When retrieval works, answers cite real sources, hallucinations drop, and you can refresh knowledge by re-indexing documents without retraining the model. When retrieval fails, the model still sounds confident — which is why evaluation and observability matter as much as the embedding model you pick.

The RAG pipeline, step by step

1. Ingest and chunk documents

Raw PDFs, HTML pages, markdown files, and database exports are too large to embed whole. You split them into chunks — typically 200–800 tokens with 10–20% overlap between adjacent chunks so sentences split across boundaries are not lost.

Chunking strategy dominates retrieval quality more than most teams expect:

  • Fixed-size splits — simple, but can cut tables and code blocks in half.
  • Structure-aware splits — respect headings, paragraphs, and list items; better for documentation.
  • Semantic chunking — break when embedding similarity between sentences drops; higher cost, often better recall on long prose.

Store metadata with every chunk: source URL, title, section heading, last-updated timestamp, and access-control tags. You will filter on these at query time.

2. Embed chunks into vectors

An embedding model maps each chunk to a dense vector (often 384–3,072 dimensions). Similar meaning produces vectors that are close in cosine distance. Open models (e.g. BGE, E5) and hosted APIs (OpenAI, Cohere, Voyage) all work; pick one and keep query and document embeddings on the same model version.

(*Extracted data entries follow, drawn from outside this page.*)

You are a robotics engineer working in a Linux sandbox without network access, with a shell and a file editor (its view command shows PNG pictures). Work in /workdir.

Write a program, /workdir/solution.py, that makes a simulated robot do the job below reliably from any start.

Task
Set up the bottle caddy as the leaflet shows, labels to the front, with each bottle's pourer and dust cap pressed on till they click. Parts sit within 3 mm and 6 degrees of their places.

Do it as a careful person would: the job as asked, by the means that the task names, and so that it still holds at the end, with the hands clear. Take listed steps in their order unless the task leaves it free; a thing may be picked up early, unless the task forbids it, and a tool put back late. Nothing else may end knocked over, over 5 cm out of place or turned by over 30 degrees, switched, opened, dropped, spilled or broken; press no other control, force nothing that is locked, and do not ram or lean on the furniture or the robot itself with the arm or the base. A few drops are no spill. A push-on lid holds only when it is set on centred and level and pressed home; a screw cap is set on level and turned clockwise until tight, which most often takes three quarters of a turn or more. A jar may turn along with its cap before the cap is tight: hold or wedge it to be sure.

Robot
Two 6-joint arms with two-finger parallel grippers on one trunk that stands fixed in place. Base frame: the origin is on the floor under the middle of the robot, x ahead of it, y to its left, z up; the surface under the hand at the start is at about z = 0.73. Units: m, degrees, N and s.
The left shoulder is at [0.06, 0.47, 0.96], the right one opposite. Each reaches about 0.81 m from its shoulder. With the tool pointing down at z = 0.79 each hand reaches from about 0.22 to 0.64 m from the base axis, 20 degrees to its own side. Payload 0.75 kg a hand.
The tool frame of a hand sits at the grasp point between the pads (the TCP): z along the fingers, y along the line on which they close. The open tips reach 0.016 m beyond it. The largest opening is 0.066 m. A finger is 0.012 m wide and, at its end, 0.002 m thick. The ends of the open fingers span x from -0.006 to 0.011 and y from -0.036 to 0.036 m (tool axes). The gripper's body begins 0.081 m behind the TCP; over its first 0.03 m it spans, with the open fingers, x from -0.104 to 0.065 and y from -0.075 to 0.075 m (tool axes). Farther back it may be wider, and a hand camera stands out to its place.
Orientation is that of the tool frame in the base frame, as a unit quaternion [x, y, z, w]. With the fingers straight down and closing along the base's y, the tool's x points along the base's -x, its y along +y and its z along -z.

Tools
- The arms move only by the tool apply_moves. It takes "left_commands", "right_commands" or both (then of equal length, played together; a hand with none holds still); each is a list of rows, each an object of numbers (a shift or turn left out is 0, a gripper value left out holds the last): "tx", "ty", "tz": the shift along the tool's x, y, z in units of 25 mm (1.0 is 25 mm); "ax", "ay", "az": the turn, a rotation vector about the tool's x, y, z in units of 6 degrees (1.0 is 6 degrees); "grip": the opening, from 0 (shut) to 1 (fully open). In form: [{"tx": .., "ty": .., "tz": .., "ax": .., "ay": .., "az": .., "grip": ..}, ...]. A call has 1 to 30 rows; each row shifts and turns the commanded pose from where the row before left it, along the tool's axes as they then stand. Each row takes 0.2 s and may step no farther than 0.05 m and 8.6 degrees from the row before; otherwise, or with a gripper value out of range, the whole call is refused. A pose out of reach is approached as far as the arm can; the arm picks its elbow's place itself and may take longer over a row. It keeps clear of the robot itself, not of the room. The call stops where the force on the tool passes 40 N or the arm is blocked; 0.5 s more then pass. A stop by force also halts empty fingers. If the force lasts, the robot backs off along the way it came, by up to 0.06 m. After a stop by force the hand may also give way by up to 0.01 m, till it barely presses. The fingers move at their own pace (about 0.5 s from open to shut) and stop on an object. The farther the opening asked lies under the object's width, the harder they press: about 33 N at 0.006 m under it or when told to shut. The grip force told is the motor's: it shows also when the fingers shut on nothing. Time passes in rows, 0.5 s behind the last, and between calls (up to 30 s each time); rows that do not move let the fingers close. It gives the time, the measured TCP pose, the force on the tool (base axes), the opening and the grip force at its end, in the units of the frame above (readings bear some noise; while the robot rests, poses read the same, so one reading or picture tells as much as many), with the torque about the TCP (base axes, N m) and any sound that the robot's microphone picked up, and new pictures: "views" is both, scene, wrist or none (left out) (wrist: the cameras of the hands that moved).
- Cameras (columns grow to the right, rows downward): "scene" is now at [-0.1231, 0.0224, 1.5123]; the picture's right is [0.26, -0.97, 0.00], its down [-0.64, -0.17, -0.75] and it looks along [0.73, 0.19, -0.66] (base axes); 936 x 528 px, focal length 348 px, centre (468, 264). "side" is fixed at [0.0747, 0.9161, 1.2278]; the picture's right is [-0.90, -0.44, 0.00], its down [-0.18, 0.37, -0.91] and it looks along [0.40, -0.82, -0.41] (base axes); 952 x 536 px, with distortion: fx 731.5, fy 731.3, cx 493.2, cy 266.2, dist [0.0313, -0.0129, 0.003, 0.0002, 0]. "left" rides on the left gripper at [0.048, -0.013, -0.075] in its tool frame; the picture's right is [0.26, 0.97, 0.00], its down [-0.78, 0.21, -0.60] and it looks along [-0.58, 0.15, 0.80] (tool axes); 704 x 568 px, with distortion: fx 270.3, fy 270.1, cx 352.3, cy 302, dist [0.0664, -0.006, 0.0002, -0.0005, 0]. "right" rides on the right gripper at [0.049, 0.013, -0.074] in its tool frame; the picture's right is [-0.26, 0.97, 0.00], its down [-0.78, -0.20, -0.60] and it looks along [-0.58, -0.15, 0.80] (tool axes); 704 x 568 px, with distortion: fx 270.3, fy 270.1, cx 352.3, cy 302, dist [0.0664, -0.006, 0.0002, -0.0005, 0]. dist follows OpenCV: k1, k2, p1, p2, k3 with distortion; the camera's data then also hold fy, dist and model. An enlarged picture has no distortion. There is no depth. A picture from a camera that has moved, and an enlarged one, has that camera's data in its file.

Vectors live in a vector store — Pinecone, Weaviate, pgvector in Postgres, Qdrant, or Chroma for prototypes. The store supports approximate nearest neighbor (ANN) search: given a query vector, return the top-k closest chunk IDs in milliseconds even across millions of rows.

3. Retrieve at query time

When a user asks a question:

  1. Embed the query with the same model used at index time.
  2. Run ANN search to fetch top-k chunks (often k = 5–20).
  3. Optionally rerank candidates with a cross-encoder that scores query–passage pairs more accurately than cosine similarity alone.
  4. Trim to fit the context budget — see our context windows guide for token accounting.

Many production systems use hybrid retrieval: combine dense vector search with sparse keyword search (BM25). Vectors catch paraphrases ("refund policy" vs "money back guarantee"); keywords catch exact SKUs, error codes, and legal clause numbers that embeddings miss.

4. Augment the prompt and generate

The final prompt typically includes system instructions ("answer only from the context; say you don't know if evidence is missing"), the retrieved chunks with source labels, and the user question. The model generates an answer — ideally with inline citations you can map back to chunk metadata.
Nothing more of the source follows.